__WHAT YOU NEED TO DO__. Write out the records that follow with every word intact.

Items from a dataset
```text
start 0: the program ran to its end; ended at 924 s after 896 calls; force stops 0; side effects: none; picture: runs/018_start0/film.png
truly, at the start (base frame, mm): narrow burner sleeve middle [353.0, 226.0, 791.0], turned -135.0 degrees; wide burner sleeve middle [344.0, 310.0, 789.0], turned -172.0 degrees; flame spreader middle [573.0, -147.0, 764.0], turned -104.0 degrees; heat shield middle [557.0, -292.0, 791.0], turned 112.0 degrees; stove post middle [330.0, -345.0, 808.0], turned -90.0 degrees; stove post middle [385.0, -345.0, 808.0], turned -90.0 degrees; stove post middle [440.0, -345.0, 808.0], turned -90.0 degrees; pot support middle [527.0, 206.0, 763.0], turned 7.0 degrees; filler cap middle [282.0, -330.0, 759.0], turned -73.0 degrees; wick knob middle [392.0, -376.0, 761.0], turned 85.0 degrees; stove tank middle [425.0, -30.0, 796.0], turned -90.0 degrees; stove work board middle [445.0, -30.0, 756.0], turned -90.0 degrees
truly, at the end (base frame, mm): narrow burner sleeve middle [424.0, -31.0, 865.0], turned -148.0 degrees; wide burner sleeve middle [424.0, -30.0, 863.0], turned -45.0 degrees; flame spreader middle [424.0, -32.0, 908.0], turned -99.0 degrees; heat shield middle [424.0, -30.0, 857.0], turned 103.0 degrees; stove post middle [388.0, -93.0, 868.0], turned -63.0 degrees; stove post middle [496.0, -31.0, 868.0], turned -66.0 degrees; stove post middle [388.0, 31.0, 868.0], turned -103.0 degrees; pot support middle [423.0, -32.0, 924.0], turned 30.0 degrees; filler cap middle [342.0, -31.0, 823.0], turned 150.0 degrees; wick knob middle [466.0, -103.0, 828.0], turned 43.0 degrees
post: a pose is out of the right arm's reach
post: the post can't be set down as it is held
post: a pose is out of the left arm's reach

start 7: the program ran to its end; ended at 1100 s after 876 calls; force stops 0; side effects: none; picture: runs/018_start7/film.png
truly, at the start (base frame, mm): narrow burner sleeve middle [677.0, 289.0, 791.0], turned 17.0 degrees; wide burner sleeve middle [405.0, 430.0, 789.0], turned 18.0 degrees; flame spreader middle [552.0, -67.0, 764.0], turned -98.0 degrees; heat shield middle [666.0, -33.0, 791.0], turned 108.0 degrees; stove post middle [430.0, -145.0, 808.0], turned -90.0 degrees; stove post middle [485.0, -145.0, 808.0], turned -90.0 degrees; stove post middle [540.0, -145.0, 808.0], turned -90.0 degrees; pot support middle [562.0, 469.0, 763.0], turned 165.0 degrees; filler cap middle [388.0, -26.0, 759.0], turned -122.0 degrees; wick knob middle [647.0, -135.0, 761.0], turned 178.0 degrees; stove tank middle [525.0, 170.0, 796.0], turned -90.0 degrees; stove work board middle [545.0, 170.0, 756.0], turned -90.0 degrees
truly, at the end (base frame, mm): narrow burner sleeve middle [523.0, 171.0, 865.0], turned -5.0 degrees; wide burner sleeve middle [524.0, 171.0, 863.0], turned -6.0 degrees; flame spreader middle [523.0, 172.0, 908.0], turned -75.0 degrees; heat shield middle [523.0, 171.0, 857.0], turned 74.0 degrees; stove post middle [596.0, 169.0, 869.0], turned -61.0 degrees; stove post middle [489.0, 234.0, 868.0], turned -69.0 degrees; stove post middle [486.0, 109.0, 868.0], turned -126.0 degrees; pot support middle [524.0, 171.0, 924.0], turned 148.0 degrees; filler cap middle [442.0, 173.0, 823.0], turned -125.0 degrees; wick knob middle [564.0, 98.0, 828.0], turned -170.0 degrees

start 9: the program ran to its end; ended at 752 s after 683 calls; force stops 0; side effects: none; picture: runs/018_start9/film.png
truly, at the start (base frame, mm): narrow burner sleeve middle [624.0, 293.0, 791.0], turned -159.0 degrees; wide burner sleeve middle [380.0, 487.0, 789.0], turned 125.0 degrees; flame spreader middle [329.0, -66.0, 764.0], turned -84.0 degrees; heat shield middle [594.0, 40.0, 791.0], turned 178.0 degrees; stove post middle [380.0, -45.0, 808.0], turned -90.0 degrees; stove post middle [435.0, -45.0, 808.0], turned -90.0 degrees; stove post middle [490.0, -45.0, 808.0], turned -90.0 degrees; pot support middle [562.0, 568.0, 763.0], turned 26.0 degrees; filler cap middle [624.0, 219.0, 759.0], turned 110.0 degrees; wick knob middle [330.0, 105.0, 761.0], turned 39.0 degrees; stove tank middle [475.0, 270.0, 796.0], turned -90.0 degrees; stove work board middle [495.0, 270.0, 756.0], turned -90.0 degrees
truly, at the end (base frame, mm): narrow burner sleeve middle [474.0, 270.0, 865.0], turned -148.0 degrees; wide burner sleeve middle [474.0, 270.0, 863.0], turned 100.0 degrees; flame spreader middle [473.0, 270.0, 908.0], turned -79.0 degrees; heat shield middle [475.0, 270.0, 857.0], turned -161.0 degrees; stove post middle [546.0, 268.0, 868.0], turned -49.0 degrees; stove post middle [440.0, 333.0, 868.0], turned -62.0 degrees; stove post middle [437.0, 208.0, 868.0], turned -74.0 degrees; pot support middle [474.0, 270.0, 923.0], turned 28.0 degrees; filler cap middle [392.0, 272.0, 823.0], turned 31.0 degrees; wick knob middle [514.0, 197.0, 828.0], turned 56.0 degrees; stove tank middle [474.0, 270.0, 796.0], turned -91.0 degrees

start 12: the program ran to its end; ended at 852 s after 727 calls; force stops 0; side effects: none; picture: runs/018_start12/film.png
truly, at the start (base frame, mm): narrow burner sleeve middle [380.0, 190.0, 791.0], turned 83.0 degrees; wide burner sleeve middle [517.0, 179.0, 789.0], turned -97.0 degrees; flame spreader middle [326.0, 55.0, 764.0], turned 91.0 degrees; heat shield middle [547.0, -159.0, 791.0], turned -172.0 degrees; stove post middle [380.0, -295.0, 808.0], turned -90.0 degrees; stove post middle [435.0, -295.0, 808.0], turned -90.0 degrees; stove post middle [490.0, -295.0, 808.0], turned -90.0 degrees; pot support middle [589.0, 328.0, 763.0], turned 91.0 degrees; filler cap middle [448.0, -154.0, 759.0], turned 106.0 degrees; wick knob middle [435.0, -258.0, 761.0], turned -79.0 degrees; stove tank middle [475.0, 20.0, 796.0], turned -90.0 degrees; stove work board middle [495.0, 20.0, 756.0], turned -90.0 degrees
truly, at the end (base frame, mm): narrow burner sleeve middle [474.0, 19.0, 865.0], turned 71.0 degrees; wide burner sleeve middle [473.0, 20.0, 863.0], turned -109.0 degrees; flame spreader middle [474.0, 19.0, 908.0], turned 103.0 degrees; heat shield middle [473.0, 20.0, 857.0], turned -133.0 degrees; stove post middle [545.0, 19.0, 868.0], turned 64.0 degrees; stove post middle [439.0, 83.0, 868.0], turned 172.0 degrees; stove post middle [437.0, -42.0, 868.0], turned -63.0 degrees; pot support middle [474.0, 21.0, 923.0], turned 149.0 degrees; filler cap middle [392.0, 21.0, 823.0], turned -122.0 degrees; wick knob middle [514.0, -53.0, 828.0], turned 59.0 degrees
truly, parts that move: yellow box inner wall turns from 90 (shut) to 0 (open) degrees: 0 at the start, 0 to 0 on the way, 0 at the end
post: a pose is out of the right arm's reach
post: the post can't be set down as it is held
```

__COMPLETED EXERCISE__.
```text
start 0: the program ran to its end; ended at 924 s after 896 calls; force stops 0; side effects: none; picture: runs/018_start0/film.png
truly, at the start (base frame, mm): narrow burner sleeve middle [353.0, 226.0, 791.0], turned -135.0 degrees; wide burner sleeve middle [344.0, 310.0, 789.0], turned -172.0 degrees; flame spreader middle [573.0, -147.0, 764.0], turned -104.0 degrees; heat shield middle [557.0, -292.0, 791.0], turned 112.0 degrees; stove post middle [330.0, -345.0, 808.0], turned -90.0 degrees; stove post middle [385.0, -345.0, 808.0], turned -90.0 degrees; stove post middle [440.0, -345.0, 808.0], turned -90.0 degrees; pot support middle [527.0, 206.0, 763.0], turned 7.0 degrees; filler cap middle [282.0, -330.0, 759.0], turned -73.0 degrees; wick knob middle [392.0, -376.0, 761.0], turned 85.0 degrees; stove tank middle [425.0, -30.0, 796.0], turned -90.0 degrees; stove work board middle [445.0, -30.0, 756.0], turned -90.0 degrees
truly, at the end (base frame, mm): narrow burner sleeve middle [424.0, -31.0, 865.0], turned -148.0 degrees; wide burner sleeve middle [424.0, -30.0, 863.0], turned -45.0 degrees; flame spreader middle [424.0, -32.0, 908.0], turned -99.0 degrees; heat shield middle [424.0, -30.0, 857.0], turned 103.0 degrees; stove post middle [388.0, -93.0, 868.0], turned -63.0 degrees; stove post middle [496.0, -31.0, 868.0], turned -66.0 degrees; stove post middle [388.0, 31.0, 868.0], turned -103.0 degrees; pot support middle [423.0, -32.0, 924.0], turned 30.0 degrees; filler cap middle [342.0, -31.0, 823.0], turned 150.0 degrees; wick knob middle [466.0, -103.0, 828.0], turned 43.0 degrees
post: a pose is out of the right arm's reach
post: the post can't be set down as it is held
post: a pose is out of the left arm's reach

start 7: the program ran to its end; ended at 1100 s after 876 calls; force stops 0; side effects: none; picture: runs/018_start7/film.png
truly, at the start (base frame, mm): narrow burner sleeve middle [677.0, 289.0, 791.0], turned 17.0 degrees; wide burner sleeve middle [405.0, 430.0, 789.0], turned 18.0 degrees; flame spreader middle [552.0, -67.0, 764.0], turned -98.0 degrees; heat shield middle [666.0, -33.0, 791.0], turned 108.0 degrees; stove post middle [430.0, -145.0, 808.0], turned -90.0 degrees; stove post middle [485.0, -145.0, 808.0], turned -90.0 degrees; stove post middle [540.0, -145.0, 808.0], turned -90.0 degrees; pot support middle [562.0, 469.0, 763.0], turned 165.0 degrees; filler cap middle [388.0, -26.0, 759.0], turned -122.0 degrees; wick knob middle [647.0, -135.0, 761.0], turned 178.0 degrees; stove tank middle [525.0, 170.0, 796.0], turned -90.0 degrees; stove work board middle [545.0, 170.0, 756.0], turned -90.0 degrees
truly, at the end (base frame, mm): narrow burner sleeve middle [523.0, 171.0, 865.0], turned -5.0 degrees; wide burner sleeve middle [524.0, 171.0, 863.0], turned -6.0 degrees; flame spreader middle [523.0, 172.0, 908.0], turned -75.0 degrees; heat shield middle [523.0, 171.0, 857.0], turned 74.0 degrees; stove post middle [596.0, 169.0, 869.0], turned -61.0 degrees; stove post middle [489.0, 234.0, 868.0], turned -69.0 degrees; stove post middle [486.0, 109.0, 868.0], turned -126.0 degrees; pot support middle [524.0, 171.0, 924.0], turned 148.0 degrees; filler cap middle [442.0, 173.0, 823.0], turned -125.0 degrees; wick knob middle [564.0, 98.0, 828.0], turned -170.0 degrees

start 9: the program ran to its end; ended at 752 s after 683 calls; force stops 0; side effects: none; picture: runs/018_start9/film.png
truly, at the start (base frame, mm): narrow burner sleeve middle [624.0, 293.0, 791.0], turned -159.0 degrees; wide burner sleeve middle [380.0, 487.0, 789.0], turned 125.0 degrees; flame spreader middle [329.0, -66.0, 764.0], turned -84.0 degrees; heat shield middle [594.0, 40.0, 791.0], turned 178.0 degrees; stove post middle [380.0, -45.0, 808.0], turned -90.0 degrees; stove post middle [435.0, -45.0, 808.0], turned -90.0 degrees; stove post middle [490.0, -45.0, 808.0], turned -90.0 degrees; pot support middle [562.0, 568.0, 763.0], turned 26.0 degrees; filler cap middle [624.0, 219.0, 759.0], turned 110.0 degrees; wick knob middle [330.0, 105.0, 761.0], turned 39.0 degrees; stove tank middle [475.0, 270.0, 796.0], turned -90.0 degrees; stove work board middle [495.0, 270.0, 756.0], turned -90.0 degrees
truly, at the end (base frame, mm): narrow burner sleeve middle [474.0, 270.0, 865.0], turned -148.0 degrees; wide burner sleeve middle [474.0, 270.0, 863.0], turned 100.0 degrees; flame spreader middle [473.0, 270.0, 908.0], turned -79.0 degrees; heat shield middle [475.0, 270.0, 857.0], turned -161.0 degrees; stove post middle [546.0, 268.0, 868.0], turned -49.0 degrees; stove post middle [440.0, 333.0, 868.0], turned -62.0 degrees; stove post middle [437.0, 208.0, 868.0], turned -74.0 degrees; pot support middle [474.0, 270.0, 923.0], turned 28.0 degrees; filler cap middle [392.0, 272.0, 823.0], turned 31.0 degrees; wick knob middle [514.0, 197.0, 828.0], turned 56.0 degrees; stove tank middle [474.0, 270.0, 796.0], turned -91.0 degrees

start 12: the program ran to its end; ended at 852 s after 727 calls; force stops 0; side effects: none; picture: runs/018_start12/film.png
truly, at the start (base frame, mm): narrow burner sleeve middle [380.0, 190.0, 791.0], turned 83.0 degrees; wide burner sleeve middle [517.0, 179.0, 789.0], turned -97.0 degrees; flame spreader middle [326.0, 55.0, 764.0], turned 91.0 degrees; heat shield middle [547.0, -159.0, 791.0], turned -172.0 degrees; stove post middle [380.0, -295.0, 808.0], turned -90.0 degrees; stove post middle [435.0, -295.0, 808.0], turned -90.0 degrees; stove post middle [490.0, -295.0, 808.0], turned -90.0 degrees; pot support middle [589.0, 328.0, 763.0], turned 91.0 degrees; filler cap middle [448.0, -154.0, 759.0], turned 106.0 degrees; wick knob middle [435.0, -258.0, 761.0], turned -79.0 degrees; stove tank middle [475.0, 20.0, 796.0], turned -90.0 degrees; stove work board middle [495.0, 20.0, 756.0], turned -90.0 degrees
truly, at the end (base frame, mm): narrow burner sleeve middle [474.0, 19.0, 865.0], turned 71.0 degrees; wide burner sleeve middle [473.0, 20.0, 863.0], turned -109.0 degrees; flame spreader middle [474.0, 19.0, 908.0], turned 103.0 degrees; heat shield middle [473.0, 20.0, 857.0], turned -133.0 degrees; stove post middle [545.0, 19.0, 868.0], turned 64.0 degrees; stove post middle [439.0, 83.0, 868.0], turned 172.0 degrees; stove post middle [437.0, -42.0, 868.0], turned -63.0 degrees; pot support middle [474.0, 21.0, 923.0], turned 149.0 degrees; filler cap middle [392.0, 21.0, 823.0], turned -122.0 degrees; wick knob middle [514.0, -53.0, 828.0], turned 59.0 degrees
truly, parts that move: yellow box inner wall turns from 90 (shut) to 0 (open) degrees: 0 at the start, 0 to 0 on the way, 0 at the end
post: a pose is out of the right arm's reach
post: the post can't be set down as it is held
```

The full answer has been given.